All of this lamenting, of course, assumes that the centers’ work is worth any priority at all. In an austere age, in a school and a country with a great deal of worthwhile alternatives, the standard to be met is not a light one. The centers’ value may not be evident at first glance—they do not battle cancer or configure new energy sources—but they provide an education not always available in Cambridge, both by bringing students to the world, in the form of study-abroad programs, grants, and internships, and by bringing the world to students, with a colorful stream of guest professors and expert lecturers. And they focus on key interests of public or foreign policy-minded Americans—not to mention their purse-empowered representatives. The studies fostered are critical. Or even, to borrow the federal government’s term for languages like Arabic (see the Center for Middle Eastern Studies), super-critical.

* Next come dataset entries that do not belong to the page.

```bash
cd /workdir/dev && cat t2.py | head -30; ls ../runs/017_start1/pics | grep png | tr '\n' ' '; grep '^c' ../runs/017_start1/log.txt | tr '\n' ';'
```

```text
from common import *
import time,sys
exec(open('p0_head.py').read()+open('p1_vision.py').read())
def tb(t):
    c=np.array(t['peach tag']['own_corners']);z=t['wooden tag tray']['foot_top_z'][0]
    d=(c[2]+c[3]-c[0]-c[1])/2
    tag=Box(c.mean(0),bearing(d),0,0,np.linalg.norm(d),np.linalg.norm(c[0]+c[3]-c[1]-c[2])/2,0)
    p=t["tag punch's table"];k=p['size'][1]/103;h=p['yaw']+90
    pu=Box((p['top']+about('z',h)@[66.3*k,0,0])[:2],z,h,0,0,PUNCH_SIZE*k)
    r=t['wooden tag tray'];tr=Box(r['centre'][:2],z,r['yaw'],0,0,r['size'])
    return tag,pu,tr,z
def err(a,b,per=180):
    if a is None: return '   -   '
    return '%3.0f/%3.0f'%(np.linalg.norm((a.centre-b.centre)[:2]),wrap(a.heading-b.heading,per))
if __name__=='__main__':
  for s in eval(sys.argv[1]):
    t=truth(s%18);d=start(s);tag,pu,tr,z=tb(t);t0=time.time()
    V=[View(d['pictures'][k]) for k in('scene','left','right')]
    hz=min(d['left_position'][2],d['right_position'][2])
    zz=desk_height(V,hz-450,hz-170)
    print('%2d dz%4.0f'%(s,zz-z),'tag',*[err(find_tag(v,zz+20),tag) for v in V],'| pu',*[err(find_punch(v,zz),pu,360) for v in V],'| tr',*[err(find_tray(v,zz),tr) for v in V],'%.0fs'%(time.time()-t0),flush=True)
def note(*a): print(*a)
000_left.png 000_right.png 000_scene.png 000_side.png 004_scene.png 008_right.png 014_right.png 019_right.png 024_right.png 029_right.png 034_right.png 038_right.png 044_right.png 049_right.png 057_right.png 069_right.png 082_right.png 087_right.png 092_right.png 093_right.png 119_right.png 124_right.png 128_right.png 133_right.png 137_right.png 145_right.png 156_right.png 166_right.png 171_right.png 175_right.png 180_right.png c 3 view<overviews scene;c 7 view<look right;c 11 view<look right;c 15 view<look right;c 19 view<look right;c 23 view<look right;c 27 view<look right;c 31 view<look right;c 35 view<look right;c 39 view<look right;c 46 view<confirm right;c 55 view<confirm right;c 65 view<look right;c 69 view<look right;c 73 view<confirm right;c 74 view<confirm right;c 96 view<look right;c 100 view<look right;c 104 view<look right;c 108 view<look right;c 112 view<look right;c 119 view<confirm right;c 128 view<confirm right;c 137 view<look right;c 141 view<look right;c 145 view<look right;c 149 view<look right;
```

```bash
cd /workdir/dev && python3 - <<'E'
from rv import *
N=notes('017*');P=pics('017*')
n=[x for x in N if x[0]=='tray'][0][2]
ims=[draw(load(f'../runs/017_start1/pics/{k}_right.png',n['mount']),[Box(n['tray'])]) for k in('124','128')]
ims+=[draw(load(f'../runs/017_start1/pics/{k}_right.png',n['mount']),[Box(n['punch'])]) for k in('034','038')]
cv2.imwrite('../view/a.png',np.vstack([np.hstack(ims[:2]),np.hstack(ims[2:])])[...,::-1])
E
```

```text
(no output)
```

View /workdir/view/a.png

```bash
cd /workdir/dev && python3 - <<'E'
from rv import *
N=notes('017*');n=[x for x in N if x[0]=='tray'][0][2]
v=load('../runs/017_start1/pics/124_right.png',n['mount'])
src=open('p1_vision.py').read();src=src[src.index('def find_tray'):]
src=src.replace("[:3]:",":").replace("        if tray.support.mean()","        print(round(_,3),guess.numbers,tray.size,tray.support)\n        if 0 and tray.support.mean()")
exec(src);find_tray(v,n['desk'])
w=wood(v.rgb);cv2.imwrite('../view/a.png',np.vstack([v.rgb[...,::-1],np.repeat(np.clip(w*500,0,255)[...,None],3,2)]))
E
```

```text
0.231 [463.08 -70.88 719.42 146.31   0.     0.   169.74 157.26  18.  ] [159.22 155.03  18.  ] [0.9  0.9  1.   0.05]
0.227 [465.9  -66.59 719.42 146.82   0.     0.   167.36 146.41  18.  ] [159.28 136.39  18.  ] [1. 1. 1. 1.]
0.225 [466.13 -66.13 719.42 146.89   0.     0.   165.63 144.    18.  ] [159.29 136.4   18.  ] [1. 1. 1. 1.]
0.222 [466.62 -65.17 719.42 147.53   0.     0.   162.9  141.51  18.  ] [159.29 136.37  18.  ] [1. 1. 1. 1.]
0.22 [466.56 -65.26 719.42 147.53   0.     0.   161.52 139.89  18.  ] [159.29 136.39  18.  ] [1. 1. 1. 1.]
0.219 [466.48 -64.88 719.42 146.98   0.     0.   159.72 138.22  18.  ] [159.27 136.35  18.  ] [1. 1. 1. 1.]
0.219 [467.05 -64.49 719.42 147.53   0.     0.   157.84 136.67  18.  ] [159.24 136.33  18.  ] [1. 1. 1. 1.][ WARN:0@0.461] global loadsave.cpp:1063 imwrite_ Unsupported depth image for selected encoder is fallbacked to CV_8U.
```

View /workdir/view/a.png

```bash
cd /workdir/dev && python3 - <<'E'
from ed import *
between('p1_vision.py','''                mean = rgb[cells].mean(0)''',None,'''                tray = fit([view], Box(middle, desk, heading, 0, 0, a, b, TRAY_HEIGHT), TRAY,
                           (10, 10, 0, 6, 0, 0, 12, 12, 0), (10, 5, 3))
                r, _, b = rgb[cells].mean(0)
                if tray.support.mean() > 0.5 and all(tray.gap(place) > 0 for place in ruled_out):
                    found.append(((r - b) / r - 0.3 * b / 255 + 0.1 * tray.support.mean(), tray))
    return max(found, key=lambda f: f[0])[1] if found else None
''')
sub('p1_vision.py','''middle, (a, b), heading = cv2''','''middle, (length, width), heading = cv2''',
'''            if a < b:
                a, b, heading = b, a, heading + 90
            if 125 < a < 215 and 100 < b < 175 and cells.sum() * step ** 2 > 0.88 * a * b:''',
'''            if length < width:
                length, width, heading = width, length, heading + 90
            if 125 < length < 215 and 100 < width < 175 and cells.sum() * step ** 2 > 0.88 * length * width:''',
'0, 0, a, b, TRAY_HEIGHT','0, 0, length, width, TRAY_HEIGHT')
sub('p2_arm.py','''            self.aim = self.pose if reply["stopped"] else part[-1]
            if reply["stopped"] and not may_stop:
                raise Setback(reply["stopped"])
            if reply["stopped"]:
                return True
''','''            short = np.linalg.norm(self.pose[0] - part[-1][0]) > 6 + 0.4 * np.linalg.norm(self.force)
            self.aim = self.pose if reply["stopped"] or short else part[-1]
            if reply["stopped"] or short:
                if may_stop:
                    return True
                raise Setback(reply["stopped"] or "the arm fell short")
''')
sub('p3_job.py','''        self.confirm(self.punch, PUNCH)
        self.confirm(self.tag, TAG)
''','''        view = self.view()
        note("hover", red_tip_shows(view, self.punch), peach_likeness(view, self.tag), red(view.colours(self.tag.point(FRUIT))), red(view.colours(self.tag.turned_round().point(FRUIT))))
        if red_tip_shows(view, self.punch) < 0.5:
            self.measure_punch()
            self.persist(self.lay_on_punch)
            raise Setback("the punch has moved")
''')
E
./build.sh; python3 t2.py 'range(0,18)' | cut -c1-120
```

Naturally, the nation has a slew of critical concerns, and budget-balancing is high among them. But academic research and studies are worth prioritizing. Worryingly, their support, at both federal and university levels, rides the vicissitudes of political and economic cycles. In regards to the latter though, the latest cycle does appear, however gradually, to trend with more and more optimism. With that good fortune, and with FAS predicting a balanced budget by the year’s end, we now hope and expect that the austerity will slowly ease, that today’s fears will erode, and that the axing will end. Unfortunately, we are not seers. Nor are we lumberjacks.